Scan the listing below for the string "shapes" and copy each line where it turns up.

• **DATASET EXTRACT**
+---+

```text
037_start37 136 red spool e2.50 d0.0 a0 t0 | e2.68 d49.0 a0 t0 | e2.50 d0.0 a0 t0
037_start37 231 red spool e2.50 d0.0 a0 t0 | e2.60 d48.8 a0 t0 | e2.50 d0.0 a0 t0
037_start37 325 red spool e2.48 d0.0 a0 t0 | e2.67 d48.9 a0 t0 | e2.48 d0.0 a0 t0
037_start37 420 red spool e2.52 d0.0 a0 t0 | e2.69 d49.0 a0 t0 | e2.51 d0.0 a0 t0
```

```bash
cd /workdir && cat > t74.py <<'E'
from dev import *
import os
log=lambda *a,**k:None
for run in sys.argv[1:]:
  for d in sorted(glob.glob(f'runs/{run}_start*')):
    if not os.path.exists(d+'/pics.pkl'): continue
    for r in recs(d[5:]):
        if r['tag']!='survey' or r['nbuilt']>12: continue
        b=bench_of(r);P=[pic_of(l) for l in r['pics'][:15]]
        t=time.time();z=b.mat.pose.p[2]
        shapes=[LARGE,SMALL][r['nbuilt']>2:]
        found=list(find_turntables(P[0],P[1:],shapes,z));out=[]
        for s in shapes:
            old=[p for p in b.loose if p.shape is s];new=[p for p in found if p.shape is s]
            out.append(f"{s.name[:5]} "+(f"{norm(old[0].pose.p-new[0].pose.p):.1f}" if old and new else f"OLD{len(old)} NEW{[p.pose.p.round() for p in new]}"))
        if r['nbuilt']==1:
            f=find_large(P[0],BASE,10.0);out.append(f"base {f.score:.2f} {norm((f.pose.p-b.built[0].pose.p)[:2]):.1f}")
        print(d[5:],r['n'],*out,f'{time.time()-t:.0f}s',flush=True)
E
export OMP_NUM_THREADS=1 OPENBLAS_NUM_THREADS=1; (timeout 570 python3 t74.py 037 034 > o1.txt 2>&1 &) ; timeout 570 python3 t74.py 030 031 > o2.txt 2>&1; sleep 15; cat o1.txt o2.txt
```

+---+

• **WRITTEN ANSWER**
        shapes=[LARGE,SMALL][r['nbuilt']>2:]
        found=list(find_turntables(P[0],P[1:],shapes,z));out=[]
        for s in shapes:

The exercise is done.